Research directions
Link to Résumé
tinyurl.com/nicolassommet
Keywords
Psychology of income inequality - Psychology of competition - Psychology of social class - Achievement motivation - Well-being and health - Social trust - Multilevel modeling
Academic Biography
Nicolas Sommet received his PhD in social psychology from the University of Lausanne in 2014. His doctoral work focused on the structural antecedents and the interpersonal consequences of competitive goals (Sommet et al., 2013, 2014, 2015, 2017; for a review, see Butera et al., 2019).

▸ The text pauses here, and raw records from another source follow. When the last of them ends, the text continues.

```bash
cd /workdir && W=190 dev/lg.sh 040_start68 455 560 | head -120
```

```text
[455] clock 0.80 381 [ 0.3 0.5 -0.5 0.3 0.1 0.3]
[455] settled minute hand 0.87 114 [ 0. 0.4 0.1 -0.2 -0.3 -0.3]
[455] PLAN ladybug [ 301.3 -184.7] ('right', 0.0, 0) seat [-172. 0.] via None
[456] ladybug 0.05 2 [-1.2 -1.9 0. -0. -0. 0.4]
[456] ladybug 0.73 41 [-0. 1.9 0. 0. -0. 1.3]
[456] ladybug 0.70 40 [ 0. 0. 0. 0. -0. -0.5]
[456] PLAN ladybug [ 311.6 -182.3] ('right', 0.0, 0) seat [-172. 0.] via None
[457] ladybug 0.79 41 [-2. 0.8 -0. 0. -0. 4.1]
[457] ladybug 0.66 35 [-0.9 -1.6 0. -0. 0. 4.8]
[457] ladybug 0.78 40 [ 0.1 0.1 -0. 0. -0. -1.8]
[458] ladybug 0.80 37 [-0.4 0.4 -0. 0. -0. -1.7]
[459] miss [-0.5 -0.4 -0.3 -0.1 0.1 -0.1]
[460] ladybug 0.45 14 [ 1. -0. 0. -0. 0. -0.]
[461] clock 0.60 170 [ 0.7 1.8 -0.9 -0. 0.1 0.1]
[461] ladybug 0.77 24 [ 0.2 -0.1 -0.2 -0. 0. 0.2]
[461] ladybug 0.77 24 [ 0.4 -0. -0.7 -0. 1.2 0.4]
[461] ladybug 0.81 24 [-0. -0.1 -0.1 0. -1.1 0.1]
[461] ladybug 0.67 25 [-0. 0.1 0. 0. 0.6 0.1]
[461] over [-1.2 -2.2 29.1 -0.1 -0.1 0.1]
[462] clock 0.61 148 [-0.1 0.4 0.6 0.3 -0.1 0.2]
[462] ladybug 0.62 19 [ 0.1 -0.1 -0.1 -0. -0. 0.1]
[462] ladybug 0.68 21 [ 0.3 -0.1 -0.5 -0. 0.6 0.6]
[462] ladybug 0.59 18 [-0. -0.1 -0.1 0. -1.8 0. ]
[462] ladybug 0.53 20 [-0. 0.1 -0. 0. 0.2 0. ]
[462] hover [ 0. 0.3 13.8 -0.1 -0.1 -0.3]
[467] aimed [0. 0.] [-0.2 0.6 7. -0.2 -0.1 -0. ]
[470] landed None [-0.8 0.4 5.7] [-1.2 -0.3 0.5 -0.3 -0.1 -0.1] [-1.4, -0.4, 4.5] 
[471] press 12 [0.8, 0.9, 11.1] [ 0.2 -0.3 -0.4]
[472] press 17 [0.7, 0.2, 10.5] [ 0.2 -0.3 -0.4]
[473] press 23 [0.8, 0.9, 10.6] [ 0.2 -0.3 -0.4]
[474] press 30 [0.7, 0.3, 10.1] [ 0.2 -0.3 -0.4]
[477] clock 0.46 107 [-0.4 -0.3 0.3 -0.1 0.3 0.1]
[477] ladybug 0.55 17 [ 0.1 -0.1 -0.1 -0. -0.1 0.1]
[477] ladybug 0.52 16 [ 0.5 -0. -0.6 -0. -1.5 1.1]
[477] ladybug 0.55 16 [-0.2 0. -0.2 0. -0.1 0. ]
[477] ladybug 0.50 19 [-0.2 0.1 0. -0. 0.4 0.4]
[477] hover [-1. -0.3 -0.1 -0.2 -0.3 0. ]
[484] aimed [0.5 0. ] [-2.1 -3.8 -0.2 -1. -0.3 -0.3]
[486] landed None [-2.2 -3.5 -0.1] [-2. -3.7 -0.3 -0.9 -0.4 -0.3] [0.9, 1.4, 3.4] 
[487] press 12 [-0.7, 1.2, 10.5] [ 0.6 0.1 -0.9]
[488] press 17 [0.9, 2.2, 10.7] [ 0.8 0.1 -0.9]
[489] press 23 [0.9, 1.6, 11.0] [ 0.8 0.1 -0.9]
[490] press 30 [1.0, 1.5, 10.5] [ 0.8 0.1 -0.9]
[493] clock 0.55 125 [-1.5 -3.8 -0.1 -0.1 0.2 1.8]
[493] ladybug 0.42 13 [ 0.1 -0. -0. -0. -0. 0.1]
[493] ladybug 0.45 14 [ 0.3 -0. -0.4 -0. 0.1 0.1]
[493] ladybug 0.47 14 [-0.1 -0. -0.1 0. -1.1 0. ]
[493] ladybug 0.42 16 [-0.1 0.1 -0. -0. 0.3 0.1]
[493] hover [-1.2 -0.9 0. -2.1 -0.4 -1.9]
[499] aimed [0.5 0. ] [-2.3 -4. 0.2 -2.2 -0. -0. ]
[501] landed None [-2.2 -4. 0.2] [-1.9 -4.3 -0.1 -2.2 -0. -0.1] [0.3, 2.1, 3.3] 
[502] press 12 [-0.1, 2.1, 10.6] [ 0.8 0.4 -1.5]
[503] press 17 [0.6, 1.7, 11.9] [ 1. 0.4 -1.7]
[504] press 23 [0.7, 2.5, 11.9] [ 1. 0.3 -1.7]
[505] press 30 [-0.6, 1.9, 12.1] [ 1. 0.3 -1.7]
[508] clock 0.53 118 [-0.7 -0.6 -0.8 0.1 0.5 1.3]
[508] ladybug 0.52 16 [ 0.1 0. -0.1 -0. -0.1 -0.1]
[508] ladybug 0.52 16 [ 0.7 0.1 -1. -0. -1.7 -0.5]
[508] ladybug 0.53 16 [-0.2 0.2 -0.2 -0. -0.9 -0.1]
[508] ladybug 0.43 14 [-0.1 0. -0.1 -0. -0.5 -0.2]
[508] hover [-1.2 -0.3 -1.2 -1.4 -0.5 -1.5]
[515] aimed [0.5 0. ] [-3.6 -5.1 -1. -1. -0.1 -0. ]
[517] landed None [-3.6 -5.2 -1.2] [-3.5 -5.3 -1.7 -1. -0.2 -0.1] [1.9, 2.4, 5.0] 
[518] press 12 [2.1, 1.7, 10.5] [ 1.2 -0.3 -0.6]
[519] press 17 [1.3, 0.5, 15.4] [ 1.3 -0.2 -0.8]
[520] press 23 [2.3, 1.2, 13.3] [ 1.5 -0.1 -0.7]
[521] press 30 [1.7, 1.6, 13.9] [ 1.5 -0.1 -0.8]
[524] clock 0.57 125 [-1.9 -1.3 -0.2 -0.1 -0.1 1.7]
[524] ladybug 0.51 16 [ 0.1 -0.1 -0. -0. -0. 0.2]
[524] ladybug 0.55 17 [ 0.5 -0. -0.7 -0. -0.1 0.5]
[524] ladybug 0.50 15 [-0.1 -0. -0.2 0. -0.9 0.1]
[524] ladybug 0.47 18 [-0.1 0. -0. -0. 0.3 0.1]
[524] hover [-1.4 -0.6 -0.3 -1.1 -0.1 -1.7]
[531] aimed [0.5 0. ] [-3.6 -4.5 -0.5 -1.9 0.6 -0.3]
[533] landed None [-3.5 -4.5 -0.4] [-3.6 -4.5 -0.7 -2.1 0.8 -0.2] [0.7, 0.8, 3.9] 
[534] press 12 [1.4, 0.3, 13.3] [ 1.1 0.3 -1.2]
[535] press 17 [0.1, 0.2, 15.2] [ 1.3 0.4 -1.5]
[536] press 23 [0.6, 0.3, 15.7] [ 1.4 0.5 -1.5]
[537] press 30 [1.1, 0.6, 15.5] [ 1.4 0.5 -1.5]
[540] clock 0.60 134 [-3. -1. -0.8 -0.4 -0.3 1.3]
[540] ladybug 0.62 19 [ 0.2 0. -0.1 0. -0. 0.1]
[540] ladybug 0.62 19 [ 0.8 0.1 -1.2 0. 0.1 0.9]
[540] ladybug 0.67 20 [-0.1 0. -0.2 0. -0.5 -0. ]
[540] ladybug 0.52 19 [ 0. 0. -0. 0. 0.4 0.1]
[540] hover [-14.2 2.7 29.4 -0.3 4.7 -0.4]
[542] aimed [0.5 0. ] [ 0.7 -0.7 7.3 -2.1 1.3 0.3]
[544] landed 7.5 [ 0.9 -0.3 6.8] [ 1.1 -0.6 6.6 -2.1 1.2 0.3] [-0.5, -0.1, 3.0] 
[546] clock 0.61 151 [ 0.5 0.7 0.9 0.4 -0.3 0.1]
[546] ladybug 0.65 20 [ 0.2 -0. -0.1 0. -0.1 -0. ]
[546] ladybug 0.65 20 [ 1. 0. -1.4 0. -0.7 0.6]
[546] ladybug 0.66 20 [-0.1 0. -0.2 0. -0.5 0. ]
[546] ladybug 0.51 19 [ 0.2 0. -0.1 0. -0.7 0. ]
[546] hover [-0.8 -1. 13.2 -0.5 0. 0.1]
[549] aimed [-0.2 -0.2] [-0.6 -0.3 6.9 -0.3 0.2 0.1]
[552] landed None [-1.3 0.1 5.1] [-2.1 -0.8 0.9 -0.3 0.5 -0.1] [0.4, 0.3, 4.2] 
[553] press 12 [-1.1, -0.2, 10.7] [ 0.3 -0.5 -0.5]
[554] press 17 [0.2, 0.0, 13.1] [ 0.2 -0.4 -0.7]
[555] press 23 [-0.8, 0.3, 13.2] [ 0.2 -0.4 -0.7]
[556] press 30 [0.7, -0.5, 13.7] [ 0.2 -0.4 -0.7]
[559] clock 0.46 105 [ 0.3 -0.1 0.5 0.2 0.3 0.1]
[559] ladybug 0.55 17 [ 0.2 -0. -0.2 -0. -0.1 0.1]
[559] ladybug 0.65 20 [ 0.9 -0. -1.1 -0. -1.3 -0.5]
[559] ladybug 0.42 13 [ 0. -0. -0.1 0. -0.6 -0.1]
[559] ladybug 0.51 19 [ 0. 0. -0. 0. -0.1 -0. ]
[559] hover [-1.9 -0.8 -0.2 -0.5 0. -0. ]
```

After one year of post-doctoral training at the University of Geneva (2014-15), he received a UNIL/CHUV mobility fellowship to study at the University of Rochester, NY (2015-16). He kept working on achievement motivation (Sommet & Elliot, 2017), while developing a line of inquiry on inequality.
Then, Nicolas held a Junior Lecturer position at the NCCR LIVES (2016-20) and obtained a SNSF Ambizione fellowship to study the psychological effects of income inequality (2020-2024) and a SNSF Spark fellowship (co-applicant) to study the psychological effects of social class (2019-present).
During these years, he used cross-sectional, longitudinal, and experimental data to investigate the effects of residing in places with high income inequality on various outcomes such as health, well-being, trust, and competitiveness (for a review of these findings, see Sommet & Elliot, 2023).
Nicolas also published two humorous but rigorous primers on multilevel linear and logistic modeling (Sommet & Morselli, 2017, 2021) and co-developed a method and a web-app to facilitate power calculations when testing an interaction (Sommet et al., 2024).
Nicolas now holds a permanent research position at the LIVES Centre at the University of Lausanne.